Emma, con la canzone “Non è l’inferno” ha vinto la sessantaduesima edizione del Festival di San Remo. A farla vincere è stata il televoto, dopo che la “golden share” attribuita ai giornalisti aveva eliminato dal terzetto finale Gigi D’alessio e Loredana Bertè (“Respirare”) e aveva portato sul podio come finaliste la tripletta tutta al femminile costituita dalla suddetta, da Arisa (“La Notte”) e da Noemi (“Sono solo parole”). Alessandro Casillo con “È vero (che ci sei)” ha vinto San Remo Social, ovvero la sezione dei Giovani un tempo chiamata anche delle “nuove proposte”. Il premio Mia Martini, della critica, è andato a Samuele Bersani (“Un pallone”).
Dai vincitori è chiara una volta di più una cosa: a venire premiati sono quei cantanti che i votanti a casa hanno imparato a conoscere nel tempo perché sono emersi da vari talent show – Amici (Emma), X-Factor (Noemi, e Arisa come giudice), Io Canto (Casillo, il Justin Bieber di casa nostra) – interpreti per cui il pubblico è abituato a esprimere la propria preferenza con il televoto. In parte è anche demoralizzante, ma è un elemento che mette in crisi una volta di più, semmai ce ne fosse bisogno, il senso della rilevanza artistica della manifestazione canora che quest’anno era alla sua 62 edizione. Qualche canzone mi è anche piaciuta ( quelle di Bersani e Renga, ad esempio), ma in generale mi sono sembrate irrilevanti.

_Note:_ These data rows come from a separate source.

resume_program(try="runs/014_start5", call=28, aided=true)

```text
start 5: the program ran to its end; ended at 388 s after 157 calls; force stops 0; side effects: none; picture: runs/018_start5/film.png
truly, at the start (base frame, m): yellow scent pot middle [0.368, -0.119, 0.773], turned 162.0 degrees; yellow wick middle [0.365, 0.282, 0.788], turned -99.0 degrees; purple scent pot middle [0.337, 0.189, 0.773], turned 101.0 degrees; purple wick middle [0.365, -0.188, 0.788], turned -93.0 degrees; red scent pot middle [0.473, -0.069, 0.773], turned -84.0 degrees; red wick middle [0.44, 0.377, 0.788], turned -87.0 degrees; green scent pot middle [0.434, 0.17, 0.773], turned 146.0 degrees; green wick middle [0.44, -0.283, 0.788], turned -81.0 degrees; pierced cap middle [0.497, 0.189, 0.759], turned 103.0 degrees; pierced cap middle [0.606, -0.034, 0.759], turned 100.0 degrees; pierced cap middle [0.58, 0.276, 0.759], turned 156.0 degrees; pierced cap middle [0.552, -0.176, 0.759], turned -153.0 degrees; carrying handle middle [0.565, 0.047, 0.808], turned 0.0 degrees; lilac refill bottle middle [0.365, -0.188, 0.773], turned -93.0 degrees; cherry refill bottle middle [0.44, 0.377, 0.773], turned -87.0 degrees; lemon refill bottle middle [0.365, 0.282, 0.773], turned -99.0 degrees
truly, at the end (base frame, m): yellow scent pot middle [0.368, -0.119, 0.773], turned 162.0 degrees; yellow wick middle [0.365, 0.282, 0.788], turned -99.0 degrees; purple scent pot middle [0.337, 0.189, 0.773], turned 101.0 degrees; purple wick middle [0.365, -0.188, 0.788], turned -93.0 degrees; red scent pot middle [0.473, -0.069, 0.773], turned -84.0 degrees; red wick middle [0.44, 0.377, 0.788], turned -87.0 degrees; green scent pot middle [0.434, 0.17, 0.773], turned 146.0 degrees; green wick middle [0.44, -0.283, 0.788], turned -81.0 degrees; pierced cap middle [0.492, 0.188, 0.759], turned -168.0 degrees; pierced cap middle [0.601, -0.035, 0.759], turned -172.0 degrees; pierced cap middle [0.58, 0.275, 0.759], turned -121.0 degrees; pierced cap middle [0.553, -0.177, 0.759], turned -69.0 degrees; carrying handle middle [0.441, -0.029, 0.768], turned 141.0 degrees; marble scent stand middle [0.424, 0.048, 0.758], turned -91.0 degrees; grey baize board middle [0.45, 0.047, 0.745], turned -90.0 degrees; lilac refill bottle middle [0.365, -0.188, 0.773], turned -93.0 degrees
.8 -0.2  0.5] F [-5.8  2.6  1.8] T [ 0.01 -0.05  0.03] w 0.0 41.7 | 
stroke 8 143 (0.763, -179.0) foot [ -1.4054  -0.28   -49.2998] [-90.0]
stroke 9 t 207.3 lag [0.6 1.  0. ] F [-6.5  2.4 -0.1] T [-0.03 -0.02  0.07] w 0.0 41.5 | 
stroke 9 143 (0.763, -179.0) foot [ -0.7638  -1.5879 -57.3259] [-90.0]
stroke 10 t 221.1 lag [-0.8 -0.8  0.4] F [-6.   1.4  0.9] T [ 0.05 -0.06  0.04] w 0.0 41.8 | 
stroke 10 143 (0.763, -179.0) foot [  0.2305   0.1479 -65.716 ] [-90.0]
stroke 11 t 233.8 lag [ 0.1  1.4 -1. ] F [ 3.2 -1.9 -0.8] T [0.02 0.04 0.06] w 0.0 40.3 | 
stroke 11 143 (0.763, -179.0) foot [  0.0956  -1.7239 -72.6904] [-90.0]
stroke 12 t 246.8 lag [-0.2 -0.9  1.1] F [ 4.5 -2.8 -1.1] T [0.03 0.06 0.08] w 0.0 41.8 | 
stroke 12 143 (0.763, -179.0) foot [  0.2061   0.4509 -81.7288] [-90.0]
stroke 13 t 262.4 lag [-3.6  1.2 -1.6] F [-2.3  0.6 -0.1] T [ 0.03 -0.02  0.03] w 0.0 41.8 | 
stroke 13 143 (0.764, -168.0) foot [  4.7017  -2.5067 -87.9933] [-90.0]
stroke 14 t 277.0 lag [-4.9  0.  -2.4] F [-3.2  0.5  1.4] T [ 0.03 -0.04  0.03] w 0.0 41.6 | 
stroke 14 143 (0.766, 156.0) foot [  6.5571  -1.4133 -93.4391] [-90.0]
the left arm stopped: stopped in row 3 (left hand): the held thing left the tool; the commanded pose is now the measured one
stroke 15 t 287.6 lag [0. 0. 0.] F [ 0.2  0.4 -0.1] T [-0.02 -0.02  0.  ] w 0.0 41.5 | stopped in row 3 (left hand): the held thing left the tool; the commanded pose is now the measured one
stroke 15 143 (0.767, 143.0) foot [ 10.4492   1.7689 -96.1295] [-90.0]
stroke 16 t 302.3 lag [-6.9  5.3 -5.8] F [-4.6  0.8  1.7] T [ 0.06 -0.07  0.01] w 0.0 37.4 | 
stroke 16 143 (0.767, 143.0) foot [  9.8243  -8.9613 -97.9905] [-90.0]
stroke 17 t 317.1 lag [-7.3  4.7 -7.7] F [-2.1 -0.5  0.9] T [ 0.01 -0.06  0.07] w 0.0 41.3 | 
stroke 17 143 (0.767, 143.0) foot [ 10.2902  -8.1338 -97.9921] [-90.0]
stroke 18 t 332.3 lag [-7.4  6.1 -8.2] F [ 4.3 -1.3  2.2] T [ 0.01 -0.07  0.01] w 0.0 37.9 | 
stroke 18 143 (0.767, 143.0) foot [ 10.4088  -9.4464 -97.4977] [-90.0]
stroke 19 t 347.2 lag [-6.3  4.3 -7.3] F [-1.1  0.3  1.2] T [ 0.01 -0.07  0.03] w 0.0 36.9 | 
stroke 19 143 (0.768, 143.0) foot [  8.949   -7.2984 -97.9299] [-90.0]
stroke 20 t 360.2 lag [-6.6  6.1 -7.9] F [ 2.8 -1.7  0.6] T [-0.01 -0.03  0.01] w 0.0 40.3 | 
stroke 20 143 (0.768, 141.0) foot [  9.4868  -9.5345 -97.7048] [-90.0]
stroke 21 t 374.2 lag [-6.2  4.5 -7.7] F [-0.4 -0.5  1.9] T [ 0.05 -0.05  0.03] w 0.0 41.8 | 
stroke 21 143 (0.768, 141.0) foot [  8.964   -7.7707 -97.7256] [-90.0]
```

È stato detto che questo è stato il festival peggiore di sempre, e lo condivido. La serata finale è stata salvata, al volo e quasi per caso si potrebbe dire, dalla presenza di Geppi Cucciari, che con leggerezza e ironia ha incarnato quello che il Festival delle nuove generazioni potrebbe essere e non è stato se non in ultimo grazie a lei. Si è stufi delle vallette scelte solo per la propria bellezza, ma che non sanno spiccicare parole e sono inutili, come Ivana Mrazova, puro adorno di uomini attempati; si è stufi di donne il cui talento è o si riduce a mostrare la “farfallina” di turno. Ecco una donna intelligente, professionale e divertente, anche se non bella, che con il suo talento intrattiene e diverte: scende le scale senza scarpe, perché, commenta, se non scendi senza qualcosa sembri fuori posto; “posso non dire parolacce?”, chiede, dicendo che ha studiato dai salesiani e per lei non è buona educazione. Ha dato a lezione a tutti, facendo ridere su quello che nella manifestazione non andava, e nel vedere Morandi chiederle se avesse mai lavorato per la Rai, gli si è letto nella mente che si è rammaricato di non averla chiamata prima.
E poi c’è la questione Celentano, re degli ignoranti, che predica, insulta, e regola conti personali attraverso lo schermo TV: pietoso nella forma e nel contenuto. Anche se è chiaro che il senso finale voleva essere “meno politica, più fede”, ha preso in ostaggio un programma per farne uno diverso, propinando un predicozzo qualunquista ed arrogante. Che canti, che è il suo mestiere. “Basta!” gli hanno urlato dal pubblico, ed è stato un sentimento condiviso, anche nei confronti della Rai, che si finge scandalizzata, ma chiaramente lo lascia sul palco perché sa che con la sua presenza avrà i numeri negli ascolti.
Luca e Paolo, tiepidi in apertura con il loro “Comici soli” (ma l’idea di una versione umoristica di un classico di San Remo continua a piacermi), in chiusura si sono presentati da pagliacci con una preghiera al Signore, parodistica e critica del Molleggiato: un bel commento. Per il resto gradevole Rocco Papaleo, ma poco incisivo come co-conduttore; bella la scenografia; un po’ manchevole la scrittura degli autori, che potevano prevedere materiale extra per Morandi un po’ perso nei momenti di empasse. A lui si vuole sempre comunque bene, e gli si perdonano anche i lapsus che in chiusura inanella per stanchezza. È una parte d’Italia, si vede e si sente.